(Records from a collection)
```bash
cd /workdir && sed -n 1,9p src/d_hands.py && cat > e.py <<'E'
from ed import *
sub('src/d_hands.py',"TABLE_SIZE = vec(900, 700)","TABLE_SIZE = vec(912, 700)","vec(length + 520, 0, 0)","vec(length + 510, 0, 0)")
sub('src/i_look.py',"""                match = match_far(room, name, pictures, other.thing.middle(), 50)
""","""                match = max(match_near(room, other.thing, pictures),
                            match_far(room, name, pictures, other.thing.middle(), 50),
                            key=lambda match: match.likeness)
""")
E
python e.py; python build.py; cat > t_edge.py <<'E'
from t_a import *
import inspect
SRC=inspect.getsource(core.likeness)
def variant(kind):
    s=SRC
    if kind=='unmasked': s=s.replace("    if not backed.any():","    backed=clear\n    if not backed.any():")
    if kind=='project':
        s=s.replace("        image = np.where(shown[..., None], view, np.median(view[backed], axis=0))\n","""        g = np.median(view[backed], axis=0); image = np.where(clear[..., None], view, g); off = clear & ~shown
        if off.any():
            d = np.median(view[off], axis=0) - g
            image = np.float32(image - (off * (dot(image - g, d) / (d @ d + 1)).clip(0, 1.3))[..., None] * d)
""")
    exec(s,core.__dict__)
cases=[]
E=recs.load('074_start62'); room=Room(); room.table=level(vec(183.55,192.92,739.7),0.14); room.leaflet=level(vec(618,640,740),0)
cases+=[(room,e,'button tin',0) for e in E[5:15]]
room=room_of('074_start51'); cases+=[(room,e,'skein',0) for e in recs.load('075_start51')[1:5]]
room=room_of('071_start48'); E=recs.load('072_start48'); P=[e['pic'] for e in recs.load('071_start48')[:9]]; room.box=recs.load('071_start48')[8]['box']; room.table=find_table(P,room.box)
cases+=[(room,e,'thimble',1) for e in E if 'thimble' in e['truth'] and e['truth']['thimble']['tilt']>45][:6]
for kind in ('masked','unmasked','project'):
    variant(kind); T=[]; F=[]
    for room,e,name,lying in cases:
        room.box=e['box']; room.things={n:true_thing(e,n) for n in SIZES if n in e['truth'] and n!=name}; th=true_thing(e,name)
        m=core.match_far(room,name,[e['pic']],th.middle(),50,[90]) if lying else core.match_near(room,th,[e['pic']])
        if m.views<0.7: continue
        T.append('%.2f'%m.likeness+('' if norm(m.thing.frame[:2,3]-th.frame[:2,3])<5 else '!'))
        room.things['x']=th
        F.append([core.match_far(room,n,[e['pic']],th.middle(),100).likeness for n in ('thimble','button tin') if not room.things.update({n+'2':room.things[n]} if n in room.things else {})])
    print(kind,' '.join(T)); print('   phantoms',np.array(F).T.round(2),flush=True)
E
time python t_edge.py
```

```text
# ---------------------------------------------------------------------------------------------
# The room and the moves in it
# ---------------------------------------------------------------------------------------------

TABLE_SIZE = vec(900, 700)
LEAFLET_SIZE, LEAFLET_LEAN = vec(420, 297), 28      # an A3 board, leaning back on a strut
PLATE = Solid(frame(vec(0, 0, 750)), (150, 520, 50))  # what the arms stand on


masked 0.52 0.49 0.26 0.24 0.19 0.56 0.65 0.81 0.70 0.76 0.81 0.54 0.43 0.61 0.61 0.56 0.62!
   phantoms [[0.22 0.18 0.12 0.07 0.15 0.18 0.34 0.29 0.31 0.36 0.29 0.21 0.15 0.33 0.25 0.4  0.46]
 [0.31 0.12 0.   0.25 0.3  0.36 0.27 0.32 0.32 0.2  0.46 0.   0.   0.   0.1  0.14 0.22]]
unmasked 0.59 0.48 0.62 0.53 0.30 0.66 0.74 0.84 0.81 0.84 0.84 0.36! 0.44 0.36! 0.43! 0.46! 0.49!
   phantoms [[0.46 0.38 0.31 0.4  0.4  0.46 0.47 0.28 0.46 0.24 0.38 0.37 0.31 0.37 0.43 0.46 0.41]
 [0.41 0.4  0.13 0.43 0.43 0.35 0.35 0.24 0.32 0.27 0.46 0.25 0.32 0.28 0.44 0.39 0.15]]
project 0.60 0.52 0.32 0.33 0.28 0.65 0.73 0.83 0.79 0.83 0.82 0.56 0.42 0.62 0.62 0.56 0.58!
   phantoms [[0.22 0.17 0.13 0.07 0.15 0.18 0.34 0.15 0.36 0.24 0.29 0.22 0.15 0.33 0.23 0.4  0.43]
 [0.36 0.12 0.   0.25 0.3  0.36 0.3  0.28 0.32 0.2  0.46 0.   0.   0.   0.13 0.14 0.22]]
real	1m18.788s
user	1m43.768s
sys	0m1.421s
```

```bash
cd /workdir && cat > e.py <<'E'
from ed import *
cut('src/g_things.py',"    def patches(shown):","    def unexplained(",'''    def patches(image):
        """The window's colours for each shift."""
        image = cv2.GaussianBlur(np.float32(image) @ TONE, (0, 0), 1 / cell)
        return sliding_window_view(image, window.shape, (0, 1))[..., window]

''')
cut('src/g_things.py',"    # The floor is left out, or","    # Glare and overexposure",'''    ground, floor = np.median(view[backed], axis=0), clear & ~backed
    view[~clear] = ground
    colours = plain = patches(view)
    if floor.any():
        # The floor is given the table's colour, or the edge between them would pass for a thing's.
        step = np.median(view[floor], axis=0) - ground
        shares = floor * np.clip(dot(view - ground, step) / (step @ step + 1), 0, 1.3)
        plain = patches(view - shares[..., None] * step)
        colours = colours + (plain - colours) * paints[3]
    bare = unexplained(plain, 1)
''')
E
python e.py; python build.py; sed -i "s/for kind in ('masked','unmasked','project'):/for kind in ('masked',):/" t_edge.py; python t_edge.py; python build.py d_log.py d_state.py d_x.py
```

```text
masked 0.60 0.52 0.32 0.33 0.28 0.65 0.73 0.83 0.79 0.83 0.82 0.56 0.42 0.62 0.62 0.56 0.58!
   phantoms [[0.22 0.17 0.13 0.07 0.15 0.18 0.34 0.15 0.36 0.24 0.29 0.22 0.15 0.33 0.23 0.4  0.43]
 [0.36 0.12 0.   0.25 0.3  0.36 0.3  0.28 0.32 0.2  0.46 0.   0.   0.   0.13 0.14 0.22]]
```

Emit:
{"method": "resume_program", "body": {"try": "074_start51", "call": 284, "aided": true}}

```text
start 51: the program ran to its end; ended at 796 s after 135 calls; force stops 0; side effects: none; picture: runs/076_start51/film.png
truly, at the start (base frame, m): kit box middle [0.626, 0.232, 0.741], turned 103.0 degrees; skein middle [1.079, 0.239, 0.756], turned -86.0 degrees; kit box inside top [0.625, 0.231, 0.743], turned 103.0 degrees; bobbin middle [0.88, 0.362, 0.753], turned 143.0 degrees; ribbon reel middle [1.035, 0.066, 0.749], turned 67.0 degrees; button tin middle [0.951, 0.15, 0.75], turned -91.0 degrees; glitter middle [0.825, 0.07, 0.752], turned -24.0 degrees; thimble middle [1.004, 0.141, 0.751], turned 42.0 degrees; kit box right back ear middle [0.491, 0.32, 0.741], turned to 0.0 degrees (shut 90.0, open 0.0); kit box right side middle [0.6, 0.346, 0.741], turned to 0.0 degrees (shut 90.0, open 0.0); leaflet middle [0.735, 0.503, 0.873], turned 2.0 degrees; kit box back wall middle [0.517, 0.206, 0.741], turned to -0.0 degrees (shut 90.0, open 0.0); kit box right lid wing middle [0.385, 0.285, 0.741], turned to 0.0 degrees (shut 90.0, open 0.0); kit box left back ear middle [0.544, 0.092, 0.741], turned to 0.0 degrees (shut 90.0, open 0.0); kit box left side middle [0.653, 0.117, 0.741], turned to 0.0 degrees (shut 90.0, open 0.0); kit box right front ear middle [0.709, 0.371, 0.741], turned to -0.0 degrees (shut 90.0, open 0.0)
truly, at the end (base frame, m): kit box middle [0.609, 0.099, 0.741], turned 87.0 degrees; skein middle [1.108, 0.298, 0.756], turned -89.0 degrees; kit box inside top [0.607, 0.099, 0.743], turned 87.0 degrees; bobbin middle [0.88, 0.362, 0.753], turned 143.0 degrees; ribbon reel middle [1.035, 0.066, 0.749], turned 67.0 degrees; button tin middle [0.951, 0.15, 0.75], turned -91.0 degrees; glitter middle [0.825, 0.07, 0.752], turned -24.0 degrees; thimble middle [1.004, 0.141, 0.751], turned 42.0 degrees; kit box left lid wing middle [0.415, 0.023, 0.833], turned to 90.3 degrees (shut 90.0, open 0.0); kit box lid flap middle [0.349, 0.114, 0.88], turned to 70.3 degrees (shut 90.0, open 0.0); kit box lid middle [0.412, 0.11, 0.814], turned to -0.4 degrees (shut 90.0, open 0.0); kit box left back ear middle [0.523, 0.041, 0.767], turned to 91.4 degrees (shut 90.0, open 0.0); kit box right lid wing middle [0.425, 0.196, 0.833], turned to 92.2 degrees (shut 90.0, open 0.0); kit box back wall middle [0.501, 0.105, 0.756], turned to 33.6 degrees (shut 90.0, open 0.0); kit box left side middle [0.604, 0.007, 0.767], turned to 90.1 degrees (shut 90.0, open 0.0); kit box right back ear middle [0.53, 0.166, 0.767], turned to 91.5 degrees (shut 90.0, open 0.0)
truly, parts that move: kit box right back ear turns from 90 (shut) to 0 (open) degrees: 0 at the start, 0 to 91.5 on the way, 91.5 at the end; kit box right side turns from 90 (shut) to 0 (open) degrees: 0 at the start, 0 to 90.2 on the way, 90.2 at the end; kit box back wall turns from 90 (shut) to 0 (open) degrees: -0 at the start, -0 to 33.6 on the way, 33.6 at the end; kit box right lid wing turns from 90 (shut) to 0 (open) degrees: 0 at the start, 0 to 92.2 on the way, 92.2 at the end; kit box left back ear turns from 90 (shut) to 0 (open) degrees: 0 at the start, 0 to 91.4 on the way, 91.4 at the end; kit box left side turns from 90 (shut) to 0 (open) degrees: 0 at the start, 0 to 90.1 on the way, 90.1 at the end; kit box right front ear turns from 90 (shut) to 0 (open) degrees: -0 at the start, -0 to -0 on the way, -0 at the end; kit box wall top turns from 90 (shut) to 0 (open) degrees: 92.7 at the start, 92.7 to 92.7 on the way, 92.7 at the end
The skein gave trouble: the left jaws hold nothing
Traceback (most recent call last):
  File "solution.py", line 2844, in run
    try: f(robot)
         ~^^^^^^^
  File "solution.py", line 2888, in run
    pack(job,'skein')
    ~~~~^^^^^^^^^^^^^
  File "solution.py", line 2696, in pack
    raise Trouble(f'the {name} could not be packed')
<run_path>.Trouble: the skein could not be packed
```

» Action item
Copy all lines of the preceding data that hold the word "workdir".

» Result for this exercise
cd /workdir && sed -n 1,9p src/d_hands.py && cat > e.py <<'E'
cd /workdir && cat > e.py <<'E'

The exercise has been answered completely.